Advancing a vision and moving a lot of dirt

President Franklin greets colleagues at the site of DMU’s new campus in West Des Moines.

The sweet smell of hay wafted on the breeze and birdsong filled the air on a recent partly cloudy morning in West Des Moines. On an 88-acre site that was mostly spent cornfields, a pheasant was startled into flight by a buzzing drone overhead. An enormous hydraulic excavator, bulldozer and earth mover/scraper straight out of “Mad Max” awaited their driver – Angela Walker Franklin, Ph.D., president and chief executive officer of Des Moines University.

She was ready to move dirt, literally and symbolically, on the site for the University’s new campus in West Des Moines. It was a preview of the public groundbreaking event the University will host for its board members, donors, city officials and other friends in September.

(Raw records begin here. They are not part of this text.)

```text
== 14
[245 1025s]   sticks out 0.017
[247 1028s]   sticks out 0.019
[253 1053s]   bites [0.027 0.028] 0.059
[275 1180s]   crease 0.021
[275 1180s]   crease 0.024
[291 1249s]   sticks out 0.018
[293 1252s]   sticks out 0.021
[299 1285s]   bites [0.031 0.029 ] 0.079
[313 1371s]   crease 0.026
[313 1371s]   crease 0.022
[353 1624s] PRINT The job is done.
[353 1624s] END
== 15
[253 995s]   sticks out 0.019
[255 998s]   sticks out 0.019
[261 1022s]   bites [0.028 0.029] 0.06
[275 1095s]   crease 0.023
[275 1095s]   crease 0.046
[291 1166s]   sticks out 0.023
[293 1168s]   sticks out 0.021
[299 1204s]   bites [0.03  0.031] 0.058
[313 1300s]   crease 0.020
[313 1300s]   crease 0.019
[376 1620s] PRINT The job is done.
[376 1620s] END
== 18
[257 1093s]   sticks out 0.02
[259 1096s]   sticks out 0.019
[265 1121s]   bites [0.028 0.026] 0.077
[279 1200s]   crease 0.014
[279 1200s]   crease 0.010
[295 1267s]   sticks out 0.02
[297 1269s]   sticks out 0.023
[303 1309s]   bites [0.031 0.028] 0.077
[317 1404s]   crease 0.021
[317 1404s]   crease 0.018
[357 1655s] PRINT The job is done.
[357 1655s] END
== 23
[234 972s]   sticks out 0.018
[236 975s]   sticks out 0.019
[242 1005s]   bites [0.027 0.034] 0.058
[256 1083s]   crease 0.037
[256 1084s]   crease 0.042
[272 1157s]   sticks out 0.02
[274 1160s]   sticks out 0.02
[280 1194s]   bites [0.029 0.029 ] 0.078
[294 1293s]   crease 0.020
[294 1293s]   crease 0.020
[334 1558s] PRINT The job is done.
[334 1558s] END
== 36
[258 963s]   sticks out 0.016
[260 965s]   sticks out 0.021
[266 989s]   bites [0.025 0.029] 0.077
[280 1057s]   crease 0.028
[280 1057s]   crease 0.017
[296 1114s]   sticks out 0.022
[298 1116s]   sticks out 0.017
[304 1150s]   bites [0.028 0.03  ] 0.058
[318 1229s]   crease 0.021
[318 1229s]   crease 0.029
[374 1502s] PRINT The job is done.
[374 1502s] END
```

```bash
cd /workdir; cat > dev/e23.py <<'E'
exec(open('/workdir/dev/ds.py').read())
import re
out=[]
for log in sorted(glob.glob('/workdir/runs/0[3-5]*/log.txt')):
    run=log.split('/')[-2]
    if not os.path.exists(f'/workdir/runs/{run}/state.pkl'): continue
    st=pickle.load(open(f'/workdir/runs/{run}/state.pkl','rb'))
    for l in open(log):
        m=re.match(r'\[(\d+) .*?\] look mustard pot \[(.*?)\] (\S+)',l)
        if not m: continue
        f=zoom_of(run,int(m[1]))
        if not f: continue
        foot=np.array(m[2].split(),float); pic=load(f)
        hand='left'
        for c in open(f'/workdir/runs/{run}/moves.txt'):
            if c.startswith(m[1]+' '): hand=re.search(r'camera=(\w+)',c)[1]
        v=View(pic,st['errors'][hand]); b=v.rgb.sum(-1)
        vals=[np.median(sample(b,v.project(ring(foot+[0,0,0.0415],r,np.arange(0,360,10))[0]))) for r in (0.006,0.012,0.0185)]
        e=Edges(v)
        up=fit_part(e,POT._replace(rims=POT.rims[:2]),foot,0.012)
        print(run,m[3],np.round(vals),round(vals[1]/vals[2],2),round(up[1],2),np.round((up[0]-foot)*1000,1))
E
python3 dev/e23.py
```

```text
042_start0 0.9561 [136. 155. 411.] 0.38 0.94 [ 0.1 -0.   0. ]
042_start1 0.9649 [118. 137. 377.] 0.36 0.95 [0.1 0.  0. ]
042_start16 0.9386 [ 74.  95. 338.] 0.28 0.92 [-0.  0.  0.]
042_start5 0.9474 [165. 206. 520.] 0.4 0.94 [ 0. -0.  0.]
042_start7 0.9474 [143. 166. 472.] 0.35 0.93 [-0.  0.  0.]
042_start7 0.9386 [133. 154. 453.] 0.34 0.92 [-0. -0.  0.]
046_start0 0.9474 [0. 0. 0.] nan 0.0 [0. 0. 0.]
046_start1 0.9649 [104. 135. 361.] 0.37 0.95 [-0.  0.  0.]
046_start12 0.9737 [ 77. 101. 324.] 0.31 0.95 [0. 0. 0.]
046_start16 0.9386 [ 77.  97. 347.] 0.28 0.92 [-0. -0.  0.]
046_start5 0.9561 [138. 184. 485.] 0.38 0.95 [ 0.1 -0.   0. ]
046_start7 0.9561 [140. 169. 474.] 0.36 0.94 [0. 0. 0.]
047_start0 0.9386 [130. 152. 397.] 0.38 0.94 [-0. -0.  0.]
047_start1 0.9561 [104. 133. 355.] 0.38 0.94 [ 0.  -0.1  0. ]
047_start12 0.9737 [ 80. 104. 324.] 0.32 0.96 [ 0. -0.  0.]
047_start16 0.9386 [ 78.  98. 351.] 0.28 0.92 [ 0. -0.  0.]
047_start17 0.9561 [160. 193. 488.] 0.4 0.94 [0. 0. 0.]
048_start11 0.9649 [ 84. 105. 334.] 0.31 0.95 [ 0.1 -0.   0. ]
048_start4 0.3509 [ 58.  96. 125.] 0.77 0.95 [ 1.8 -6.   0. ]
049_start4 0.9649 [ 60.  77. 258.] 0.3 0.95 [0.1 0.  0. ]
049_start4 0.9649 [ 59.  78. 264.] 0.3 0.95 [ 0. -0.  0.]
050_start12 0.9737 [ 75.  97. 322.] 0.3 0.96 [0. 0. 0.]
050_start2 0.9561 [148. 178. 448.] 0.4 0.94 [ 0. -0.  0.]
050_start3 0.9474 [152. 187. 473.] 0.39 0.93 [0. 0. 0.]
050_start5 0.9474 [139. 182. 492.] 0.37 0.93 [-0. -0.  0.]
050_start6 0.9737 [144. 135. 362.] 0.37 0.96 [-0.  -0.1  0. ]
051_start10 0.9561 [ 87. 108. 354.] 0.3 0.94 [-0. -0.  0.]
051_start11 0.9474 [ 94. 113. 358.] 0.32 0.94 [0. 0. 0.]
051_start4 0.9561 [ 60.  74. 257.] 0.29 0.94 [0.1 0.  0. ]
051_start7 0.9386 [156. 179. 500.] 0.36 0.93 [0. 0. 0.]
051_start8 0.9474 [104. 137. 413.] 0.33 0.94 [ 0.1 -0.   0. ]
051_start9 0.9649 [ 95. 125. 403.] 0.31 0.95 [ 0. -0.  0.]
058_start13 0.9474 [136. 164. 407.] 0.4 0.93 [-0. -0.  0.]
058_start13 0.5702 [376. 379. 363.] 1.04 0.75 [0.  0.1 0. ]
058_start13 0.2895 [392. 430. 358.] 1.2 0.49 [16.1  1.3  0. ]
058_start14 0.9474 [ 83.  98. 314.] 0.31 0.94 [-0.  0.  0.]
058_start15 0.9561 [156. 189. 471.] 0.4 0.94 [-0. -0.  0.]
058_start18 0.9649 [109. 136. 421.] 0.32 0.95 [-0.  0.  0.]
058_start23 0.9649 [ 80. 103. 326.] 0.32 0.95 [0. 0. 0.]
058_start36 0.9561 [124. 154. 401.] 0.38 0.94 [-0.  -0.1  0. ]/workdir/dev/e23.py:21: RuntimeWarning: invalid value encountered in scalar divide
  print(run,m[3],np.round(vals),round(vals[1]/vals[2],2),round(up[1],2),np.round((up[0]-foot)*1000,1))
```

President Franklin talks with Jonathan Martin, PLA, ASLA, a partner at RDG Planning and Design.

“A year and a half ago, we first imagined building our new campus here. Now look how far we’ve come,” she told approximately 30 representatives of the University and its partners on the project – RDG Planning and Design, Turner Construction, McAninch Corporation and Formation Group.

Members of the new campus steering committee with DMU Board Chair Michael Witte, D.O., third from right: Victoria Harper-Halverson, fiscal operations administrator; Ralitsa Akins, M.D., Ph.D., provost; Mark Peiffer, CPA, M.B.A., senior vice president and chief financial officer; Stephanie Greiner, M.F.C.S., chief development officer; and John Harris, director of facilities management.

That DMU has advanced its planning process through winter and during the continued pandemic is impressive; so are the myriad earth-moving, infrastructure development and construction tasks to be done. For example, taking countless soil samples to optimize erosion control. Moving 15,000 yards of soil a day. Hauling in something like 40,000 truckloads of dirt, just for the first phase of the new campus plan, to make the site level with the westward extension of Grand Avenue on the site’s southern border.

President Franklin gets ready to dig in.

And of course on top of all that is the monumental feat of envisioning, building and implementing the place where future health care professionals will be trained to take care of the world.

“We believe it’s an amazing story of how we’re building a medical and health sciences university from the ground up,” President Franklin said right before firing up the hydraulic excavator. “Now let’s move some dirt!”